Our society sends out such ultra critical messages about "feeling sorry for yourself" that people suffer with these feelings, bottling them up and criticizing themselves. They end up damaging themselves more. Well, letting yourself feel compassion for yourself (i.e., becoming your own parent) and letting yourself feel the feelings of sadness, of anger, even of self-loathing (sounds paradoxical, I know), is the must do step of getting through this and healing from it. I simply cannot recommend this step enough. It is life changing.
If you find that this is truly overwhelming to do or you feel yourself "shutdown" when you do it, or feel spaced out in someway, please seek out a therapist who can help you. These are danger signals of deeper traumatic responses.
In truth, what you are suffering from is the long-time after effects of trauma from emotional abuse. Self-loathing is the ultimate symptom.
As far as how to deal with your parents, you need to take control of the situation. Your parents are both narcissistic and are "feeding" off being able to still control you and diminish you as a child (it's probably an unconscious high for them - usually is for narcissistic people). You can actually put an end to this and do not need to cut them out of your life to do this.
1. You need to identify what they say that is abusive to you. Exactly. When does it start in the conversation? How does it make you feel? Be very descriptive.
2. Once you have done that, you have a choice based on what you have done in the past that has not worked. What I mean by this is what is your reaction to them when they start the abuse? Do you argue with them? Do get very upset and yell at them? Just let them insult you? Whatever your reaction, it is reinforcing their abusive behavior. Do not feel guilty about this. This is an unconscious pattern that has been set up over the years. Just become very aware your reactions.
3. Once you have done this, you need to do the opposite. So, let's say you have never stood up to them. This time you say, "You know father, you and mother have been nasty to me (or whatever your description of it is) to me for a long time and I have put up with it. This is to let me know I will no longer put up your disrespect of me. If you continue with this, I am hanging up. When you can talk to me like an adult and with respect, then we will continue talking. If you cannot do this, then I will no longer have these conversations with you.

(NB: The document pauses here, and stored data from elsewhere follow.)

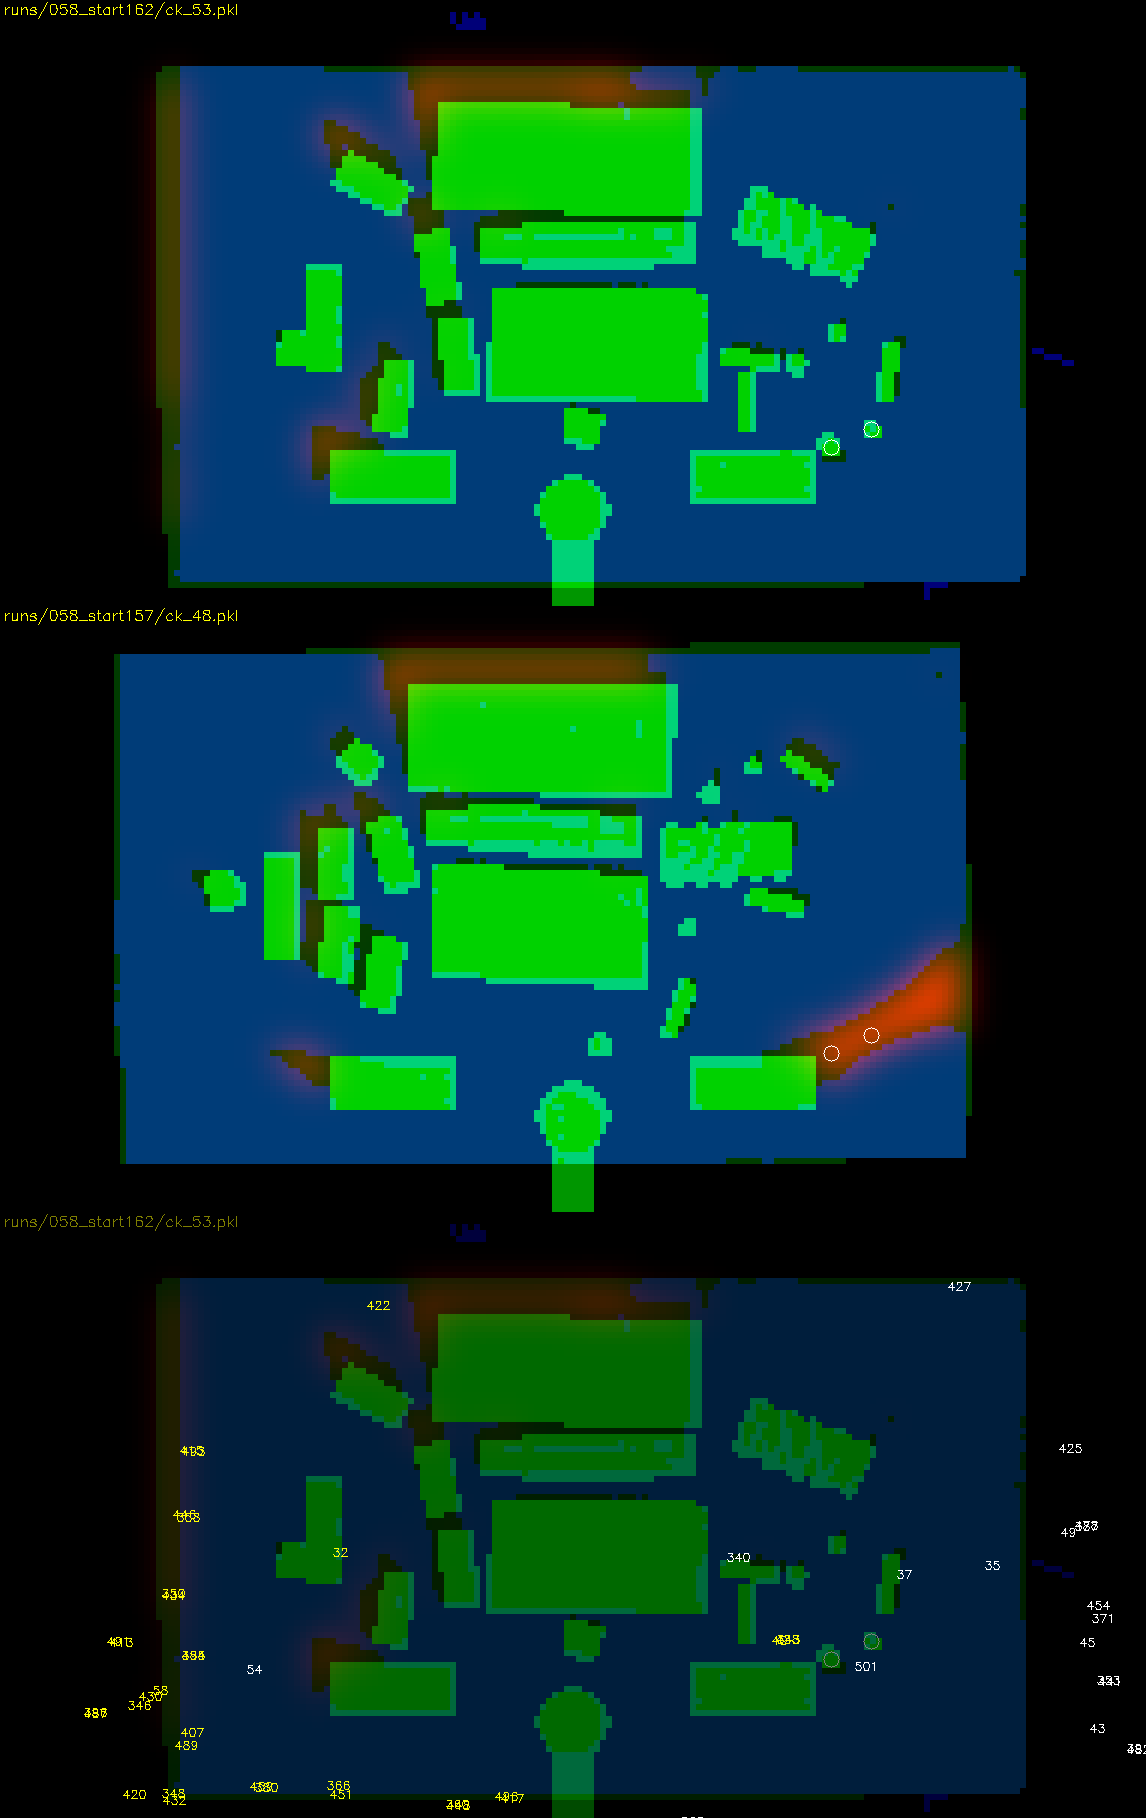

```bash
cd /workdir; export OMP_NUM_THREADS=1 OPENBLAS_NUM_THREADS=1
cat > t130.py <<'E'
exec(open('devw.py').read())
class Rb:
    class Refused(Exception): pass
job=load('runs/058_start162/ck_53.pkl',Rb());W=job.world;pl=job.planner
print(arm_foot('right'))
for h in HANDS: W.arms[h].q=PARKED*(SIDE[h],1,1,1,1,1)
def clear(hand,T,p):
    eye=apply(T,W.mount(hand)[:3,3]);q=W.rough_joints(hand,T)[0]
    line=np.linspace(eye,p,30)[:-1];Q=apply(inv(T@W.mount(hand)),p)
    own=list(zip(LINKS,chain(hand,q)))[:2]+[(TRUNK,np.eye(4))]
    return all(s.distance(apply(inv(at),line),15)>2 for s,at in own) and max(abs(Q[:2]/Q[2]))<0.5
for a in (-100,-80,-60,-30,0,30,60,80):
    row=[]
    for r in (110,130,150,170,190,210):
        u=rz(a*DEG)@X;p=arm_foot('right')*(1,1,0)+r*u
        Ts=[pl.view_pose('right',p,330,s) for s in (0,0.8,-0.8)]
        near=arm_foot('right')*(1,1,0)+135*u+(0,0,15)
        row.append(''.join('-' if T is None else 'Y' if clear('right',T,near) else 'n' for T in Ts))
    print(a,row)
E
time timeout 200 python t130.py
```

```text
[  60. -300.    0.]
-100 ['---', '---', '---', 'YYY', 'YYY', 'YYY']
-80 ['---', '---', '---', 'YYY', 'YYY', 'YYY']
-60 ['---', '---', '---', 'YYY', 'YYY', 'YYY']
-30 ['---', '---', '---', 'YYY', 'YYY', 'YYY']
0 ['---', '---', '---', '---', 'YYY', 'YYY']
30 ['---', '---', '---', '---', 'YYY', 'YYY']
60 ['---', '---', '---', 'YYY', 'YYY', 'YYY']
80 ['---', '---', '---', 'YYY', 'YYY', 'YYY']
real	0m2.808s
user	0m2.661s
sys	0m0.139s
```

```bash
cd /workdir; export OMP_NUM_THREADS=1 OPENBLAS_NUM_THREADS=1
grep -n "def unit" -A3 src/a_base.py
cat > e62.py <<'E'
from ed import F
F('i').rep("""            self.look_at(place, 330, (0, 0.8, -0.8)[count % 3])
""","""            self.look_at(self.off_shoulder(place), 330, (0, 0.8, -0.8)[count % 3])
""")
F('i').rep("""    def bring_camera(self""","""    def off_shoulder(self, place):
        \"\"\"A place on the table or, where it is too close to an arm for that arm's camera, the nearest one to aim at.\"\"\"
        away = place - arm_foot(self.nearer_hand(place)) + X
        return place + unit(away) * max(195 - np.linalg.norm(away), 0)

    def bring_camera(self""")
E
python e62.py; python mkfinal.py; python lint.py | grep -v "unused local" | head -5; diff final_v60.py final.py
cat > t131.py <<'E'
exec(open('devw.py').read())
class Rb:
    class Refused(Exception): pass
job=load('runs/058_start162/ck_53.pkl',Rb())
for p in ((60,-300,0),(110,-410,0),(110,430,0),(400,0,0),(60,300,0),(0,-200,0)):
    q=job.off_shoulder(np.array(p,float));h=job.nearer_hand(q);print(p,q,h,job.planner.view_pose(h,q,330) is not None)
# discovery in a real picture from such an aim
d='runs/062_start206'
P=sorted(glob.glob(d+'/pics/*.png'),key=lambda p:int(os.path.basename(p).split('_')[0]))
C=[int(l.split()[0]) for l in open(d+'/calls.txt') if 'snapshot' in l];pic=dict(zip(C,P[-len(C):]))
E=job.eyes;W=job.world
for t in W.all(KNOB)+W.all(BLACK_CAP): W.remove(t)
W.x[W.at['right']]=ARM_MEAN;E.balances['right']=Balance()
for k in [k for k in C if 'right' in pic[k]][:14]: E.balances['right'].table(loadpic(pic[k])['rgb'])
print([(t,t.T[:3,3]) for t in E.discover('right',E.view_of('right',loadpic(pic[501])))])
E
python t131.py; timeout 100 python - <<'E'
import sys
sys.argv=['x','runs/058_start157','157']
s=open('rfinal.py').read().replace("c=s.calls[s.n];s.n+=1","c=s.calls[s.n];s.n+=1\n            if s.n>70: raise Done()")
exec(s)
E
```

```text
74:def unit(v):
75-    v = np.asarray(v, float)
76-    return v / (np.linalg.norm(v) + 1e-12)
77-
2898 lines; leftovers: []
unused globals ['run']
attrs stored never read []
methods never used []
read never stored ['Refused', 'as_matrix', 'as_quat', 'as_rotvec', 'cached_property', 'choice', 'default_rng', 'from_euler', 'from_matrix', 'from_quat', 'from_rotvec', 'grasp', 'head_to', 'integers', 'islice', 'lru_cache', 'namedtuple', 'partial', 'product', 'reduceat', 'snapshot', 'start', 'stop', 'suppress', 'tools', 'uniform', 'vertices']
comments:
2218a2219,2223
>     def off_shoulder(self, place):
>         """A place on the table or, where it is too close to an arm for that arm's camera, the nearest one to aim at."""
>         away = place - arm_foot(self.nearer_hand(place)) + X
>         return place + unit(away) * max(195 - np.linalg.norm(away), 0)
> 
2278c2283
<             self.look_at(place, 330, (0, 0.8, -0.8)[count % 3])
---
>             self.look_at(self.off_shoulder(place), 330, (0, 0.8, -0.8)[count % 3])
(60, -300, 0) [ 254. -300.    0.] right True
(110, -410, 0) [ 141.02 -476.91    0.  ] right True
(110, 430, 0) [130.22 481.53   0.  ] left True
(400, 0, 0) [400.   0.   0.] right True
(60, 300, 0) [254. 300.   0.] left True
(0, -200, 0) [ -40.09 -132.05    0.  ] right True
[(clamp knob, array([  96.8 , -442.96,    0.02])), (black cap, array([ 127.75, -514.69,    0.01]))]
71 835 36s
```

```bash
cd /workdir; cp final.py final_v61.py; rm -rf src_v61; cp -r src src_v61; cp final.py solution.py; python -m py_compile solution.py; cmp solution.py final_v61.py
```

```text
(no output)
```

I can guarantee you at this point that he will be shocked but then will probably start even more abusive. Why? Because he will want to guilt-trip you back into being that submissive little girl. BUT then you hang up. YOU stick to your guns and leave the situation, phone or their presence. Eventually, they will get the picture. Be very calm when you do this.
Now, here's another technique by way of behavioral techniques, which is to "extinguish" their behavior:
For this, I'm going to offer up a story. I, like you had an abusive parent, my mother (although, I don't think as abusive as your parents). Either on the phone or in person, she would say the most hurtful things. One time she told me, because I lived "in sin" with my boyfriend, that if I got AIDS she would disown me. I realized after awhile that she did this to get a rise out of me. My getting angry at her, hanging up, etc, kept the pattern going. The point is, she KNEW that she GOT to me by my reaction.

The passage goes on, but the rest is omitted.